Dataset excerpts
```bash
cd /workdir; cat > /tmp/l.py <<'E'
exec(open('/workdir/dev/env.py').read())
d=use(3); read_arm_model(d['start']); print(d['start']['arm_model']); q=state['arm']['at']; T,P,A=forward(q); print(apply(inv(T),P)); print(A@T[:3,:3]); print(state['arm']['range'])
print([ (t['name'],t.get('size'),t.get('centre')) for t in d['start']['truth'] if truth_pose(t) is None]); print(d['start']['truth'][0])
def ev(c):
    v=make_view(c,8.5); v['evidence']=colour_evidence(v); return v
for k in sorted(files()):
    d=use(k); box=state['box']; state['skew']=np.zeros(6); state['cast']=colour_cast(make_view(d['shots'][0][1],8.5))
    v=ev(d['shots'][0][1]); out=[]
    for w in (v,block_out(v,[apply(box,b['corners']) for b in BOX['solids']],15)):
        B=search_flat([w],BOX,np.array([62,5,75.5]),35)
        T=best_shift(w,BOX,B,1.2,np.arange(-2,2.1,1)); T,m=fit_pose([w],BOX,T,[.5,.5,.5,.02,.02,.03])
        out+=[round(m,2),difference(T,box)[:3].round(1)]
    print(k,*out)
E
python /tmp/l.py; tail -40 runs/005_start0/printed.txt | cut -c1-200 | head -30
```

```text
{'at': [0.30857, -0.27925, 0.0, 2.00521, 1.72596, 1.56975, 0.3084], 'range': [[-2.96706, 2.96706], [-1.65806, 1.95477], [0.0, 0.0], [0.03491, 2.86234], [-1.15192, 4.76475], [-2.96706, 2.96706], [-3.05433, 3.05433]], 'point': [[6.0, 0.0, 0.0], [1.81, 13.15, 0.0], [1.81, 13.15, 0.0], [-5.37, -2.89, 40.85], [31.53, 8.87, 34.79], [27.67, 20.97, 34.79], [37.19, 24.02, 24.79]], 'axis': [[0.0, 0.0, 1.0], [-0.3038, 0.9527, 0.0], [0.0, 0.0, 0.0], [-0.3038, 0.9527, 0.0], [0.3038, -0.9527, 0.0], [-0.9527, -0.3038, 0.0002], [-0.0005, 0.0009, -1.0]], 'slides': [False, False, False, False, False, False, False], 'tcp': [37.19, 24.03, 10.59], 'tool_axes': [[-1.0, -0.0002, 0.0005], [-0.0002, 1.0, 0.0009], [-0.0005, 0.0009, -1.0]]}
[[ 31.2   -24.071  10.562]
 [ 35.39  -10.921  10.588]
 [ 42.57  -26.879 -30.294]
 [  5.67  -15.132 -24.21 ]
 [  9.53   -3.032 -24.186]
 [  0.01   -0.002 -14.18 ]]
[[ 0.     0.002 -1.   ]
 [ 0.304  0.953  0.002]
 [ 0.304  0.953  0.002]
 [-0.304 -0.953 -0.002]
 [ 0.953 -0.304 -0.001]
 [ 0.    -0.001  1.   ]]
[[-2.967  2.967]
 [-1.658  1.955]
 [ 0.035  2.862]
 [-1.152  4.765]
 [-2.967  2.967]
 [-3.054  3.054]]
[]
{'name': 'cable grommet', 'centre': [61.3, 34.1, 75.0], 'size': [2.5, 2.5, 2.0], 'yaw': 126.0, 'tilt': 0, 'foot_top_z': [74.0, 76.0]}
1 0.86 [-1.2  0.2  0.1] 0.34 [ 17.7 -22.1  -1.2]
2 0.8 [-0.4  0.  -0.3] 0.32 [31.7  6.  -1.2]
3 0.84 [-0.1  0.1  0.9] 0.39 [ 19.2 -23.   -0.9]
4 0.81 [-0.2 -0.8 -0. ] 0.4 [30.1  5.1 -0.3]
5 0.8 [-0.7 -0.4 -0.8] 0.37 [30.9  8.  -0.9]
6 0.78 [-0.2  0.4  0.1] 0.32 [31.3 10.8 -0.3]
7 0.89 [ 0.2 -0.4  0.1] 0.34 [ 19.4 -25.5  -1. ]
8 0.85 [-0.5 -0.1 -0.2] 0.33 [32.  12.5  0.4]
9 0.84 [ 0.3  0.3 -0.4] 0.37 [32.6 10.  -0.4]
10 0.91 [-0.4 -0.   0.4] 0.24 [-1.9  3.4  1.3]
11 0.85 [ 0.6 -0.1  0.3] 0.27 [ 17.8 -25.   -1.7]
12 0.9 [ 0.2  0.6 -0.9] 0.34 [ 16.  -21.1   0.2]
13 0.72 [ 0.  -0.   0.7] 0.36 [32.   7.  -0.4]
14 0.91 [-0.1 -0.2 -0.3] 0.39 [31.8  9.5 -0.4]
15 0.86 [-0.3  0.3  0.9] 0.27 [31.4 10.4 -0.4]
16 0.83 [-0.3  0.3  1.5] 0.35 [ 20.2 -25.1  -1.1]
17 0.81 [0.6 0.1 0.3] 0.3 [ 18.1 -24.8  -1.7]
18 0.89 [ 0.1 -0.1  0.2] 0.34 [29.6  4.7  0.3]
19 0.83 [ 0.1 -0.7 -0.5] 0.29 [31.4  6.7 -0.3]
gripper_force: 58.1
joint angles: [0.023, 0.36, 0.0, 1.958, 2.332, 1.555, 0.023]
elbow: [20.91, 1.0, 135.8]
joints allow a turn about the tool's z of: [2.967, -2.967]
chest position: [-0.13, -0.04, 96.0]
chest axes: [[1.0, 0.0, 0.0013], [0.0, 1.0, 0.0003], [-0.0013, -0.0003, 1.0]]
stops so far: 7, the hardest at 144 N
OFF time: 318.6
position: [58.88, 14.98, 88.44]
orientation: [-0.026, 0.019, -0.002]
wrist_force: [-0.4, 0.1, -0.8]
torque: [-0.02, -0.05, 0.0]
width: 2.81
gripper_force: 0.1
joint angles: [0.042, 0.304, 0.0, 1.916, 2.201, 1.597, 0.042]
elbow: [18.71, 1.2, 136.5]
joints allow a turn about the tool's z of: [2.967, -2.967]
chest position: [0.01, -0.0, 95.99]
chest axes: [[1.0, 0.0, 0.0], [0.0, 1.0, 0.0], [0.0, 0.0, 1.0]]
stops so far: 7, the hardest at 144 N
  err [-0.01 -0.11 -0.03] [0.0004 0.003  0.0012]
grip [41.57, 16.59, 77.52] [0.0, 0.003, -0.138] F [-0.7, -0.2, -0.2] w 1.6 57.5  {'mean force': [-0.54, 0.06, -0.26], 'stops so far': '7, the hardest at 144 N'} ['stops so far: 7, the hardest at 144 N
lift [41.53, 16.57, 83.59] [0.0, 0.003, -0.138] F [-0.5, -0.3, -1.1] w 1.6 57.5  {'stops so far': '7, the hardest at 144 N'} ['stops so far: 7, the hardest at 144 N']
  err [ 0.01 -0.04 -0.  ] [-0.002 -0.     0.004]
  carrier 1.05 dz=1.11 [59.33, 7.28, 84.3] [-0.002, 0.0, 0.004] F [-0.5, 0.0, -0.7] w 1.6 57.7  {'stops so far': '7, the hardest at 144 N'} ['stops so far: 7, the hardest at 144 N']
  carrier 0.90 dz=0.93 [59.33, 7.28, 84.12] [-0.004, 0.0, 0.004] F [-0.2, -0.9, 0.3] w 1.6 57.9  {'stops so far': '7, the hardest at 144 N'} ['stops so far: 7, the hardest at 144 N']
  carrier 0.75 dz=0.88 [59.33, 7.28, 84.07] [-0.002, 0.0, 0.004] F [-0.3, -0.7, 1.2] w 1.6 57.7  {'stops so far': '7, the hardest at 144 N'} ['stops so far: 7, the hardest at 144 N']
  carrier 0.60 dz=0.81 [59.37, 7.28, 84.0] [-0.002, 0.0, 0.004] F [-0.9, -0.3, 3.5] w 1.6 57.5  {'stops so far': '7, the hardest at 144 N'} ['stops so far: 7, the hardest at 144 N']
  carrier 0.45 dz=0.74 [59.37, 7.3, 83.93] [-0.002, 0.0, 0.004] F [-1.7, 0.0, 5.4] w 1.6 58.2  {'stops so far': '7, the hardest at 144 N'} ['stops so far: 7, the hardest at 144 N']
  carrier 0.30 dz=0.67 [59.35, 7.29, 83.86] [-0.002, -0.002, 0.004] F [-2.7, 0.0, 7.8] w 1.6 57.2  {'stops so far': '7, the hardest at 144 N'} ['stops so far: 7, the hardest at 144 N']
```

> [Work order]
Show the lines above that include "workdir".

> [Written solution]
cd /workdir; cat > /tmp/l.py <<'E'
exec(open('/workdir/dev/env.py').read())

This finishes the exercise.